Ей было горько и противно. Восемнадцатилетняя душа её была ещё податлива, и все обвинения, оскорбления, которые услышала она за этой страшной дверью, проникли в неё и породили непонятное чувство вины. Хотя полюбить – какой тут грех? Всё это раздирало Таню на части.
Рядом послышалось какое-то хлюпанье, и Таня отняла руки от лица. Старушка–уборщица копошилась над своим ведром, выжимала половую тряпку. Она посмотрела на Таню мудрыми старческими глазами и, с трудом выпрямившись, произнесла:
- Не плачь, девонька, не плачь… Годы пройдут – не пожалеешь, только рада будешь.
Таня взялась рукой за свой живот, словно пытаясь уже сейчас почувствовать обещанную радость.
- Спасибо, - сказала она, вытирая лицо, всё ещё кривившееся от горя. – Спасибо вам большое.
И медленно пошла вниз, держась за перила. Старушка смотрела ей вслед и сокрушённо качала головой.
Апрель немножко развеселил райцентр после долгой зимы, пустил по колдобинам ручейки, покрасил небо свежей голубой краской. Солнце отсвечивало в окнах вокзала. Тане не пришлось ждать долго. Скрипящий и пыхтящий «Львовский» автобус, гостеприимно громыхнув, распахнул перед Таней свои двери и повёз её домой.
Дома Таня прошла, не раздеваясь, к столу, стянув только с головы косынку, и бессильно опустила на руки голову. Так просидела она час или больше, ни о чём не думая, пока не услышала, как хлопнула дверь.
Мама вошла, посмотрела Тане в лицо и всплеснула руками.
- Танечка! Неужто исключили?
Таня молча кивнула. Родные мамины руки обняли её, прижали к мягкой груди, погладили по волосам.
- Ничего, Танечка, не плачь, моя родненькая, как-нибудь проживём…
Отец Лазарь был красив такой мужественной красотой, что в нынешние времена сериалов, пожалуй, вполне мог бы получить приглашение сниматься в роли героя-любовника от какого-нибудь режиссёра. Шелковистые кудри вились до самых плеч, ярко-синие глаза смотрели из-под густых тёмных бровей ясно и решительно. И даже короткая борода не только не портила его, а, напротив, придавала лицу ещё более мужественное выражение.
Деревенские девки млели и вздыхали о нём и днями, и ночами, и на прополке картошки, и на уборке сена. Но отец Лазарь стойко держался. И только Таня – активистка, комсомолка, баскетболистка «и просто красавица» - запала-таки отцу Лазарю в душу. И его детски- невинные, чистые, как капли дождя, глаза, темнели и зажигались, когда видел он её тонкую фигурку в дешёвом, сшитым мамой, платьице.
Таня с детства отличалась от своего окружения, выбивалась из него. Недаром давали ей путёвки в «Орлёнок», где она каталась на лодке в компании дружественных, тогда ещё, грузинских ребят, занимала первые места по прыжкам в длину и всегда была первой в спортивном ориентировании. А ещё лучше всех пела у костра «Орлята учатся летать».
Не привлекали её настойчивые ухаживания вечно полупьяных трактористов и скотников, не дружила она близко с девчонками, хотя и обычной работы, какая выпадает на долю любого деревенского жителя, тоже не чуралась.
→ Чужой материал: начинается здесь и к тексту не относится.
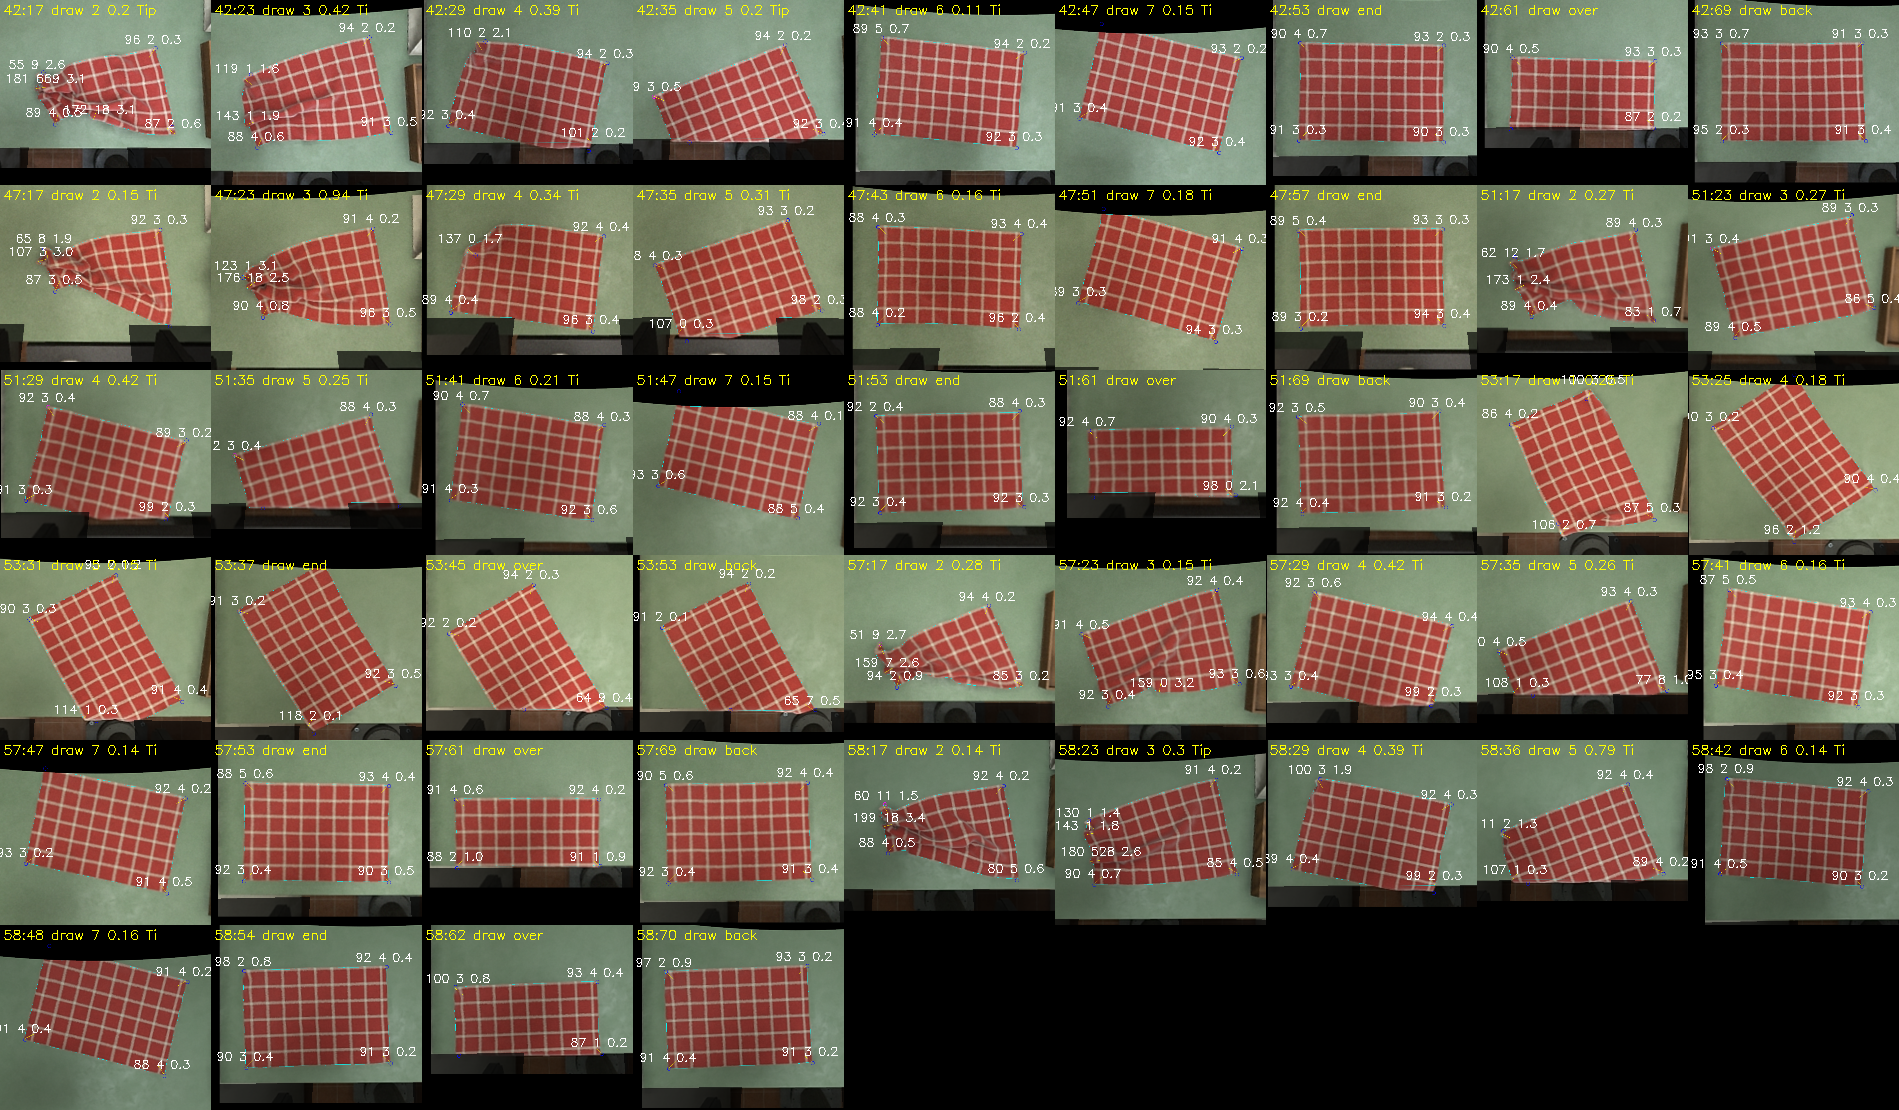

Летом семьдесят третьего, когда Таня с красным дипломом закончила сельхозтехникум по специальности зоотехник, из семинарии на практику прибыл в деревню отец Лазарь, в миру Саша Красильников, коренной петербуржец, с тихим голосом, мягкими манерами, непьющий и нематерящийся.
Конечно, он выделялся на фоне деревенских ухажёров, и результатом взаимной Таниной и Сашиной симпатии стала беременность, которую не удалось скрыть ни от любопытных соседок, ни - не без их, надо полагать, помощи - от райкома комсомола.
«Связь с попом» стоила Тане исключения. Это было нечто неслыханное, настолько, что даже и обсуждений никаких не было и быть не могло. Исключить и точка!
До семинарии эта история не дошла, но зато во всём своём великолепии предстала перед Сашиными родителями. Мать, полная властная украинка, была в ужасе, но привычки устраивать истерик не имела и только поморщилась, услышав рассказ сына, когда тот вернулся из богом забытой деревеньки домой.
- Ну и что, ты собрался жить с этой девкой?
- Она беременна, мама, - пробормотал несчастный отец Лазарь, уже понимая, что дело добром не кончится.
- Я поняла, - согласилась мать. – Я только не понимаю, почему ты решил из-за этого угробить свою карьеру? И потом, ты что, хочешь привести её сюда? Знаешь, сколько их, молодых да ранних, доярок, которые лезут любыми способами в город?
- Таня не такая, - возразил сын робко. В этой семье мать властвовала безраздельно.
Она понимающе усмехнулась.
- Ну-ну.
- Но что же делать, мама? – спросил сын беспомощно.
- Ну, помогать мы, конечно, не отказываемся, ездить можешь к ней, если хочешь…
На том и порешили. Отец Лазарь приезжал к Тане на выходные редко, засасывал его городской быт, да и потенциальная тёща не была так уж рада отцу своего внука. Денег он не привозил – расходились они как-то, то туда, то сюда…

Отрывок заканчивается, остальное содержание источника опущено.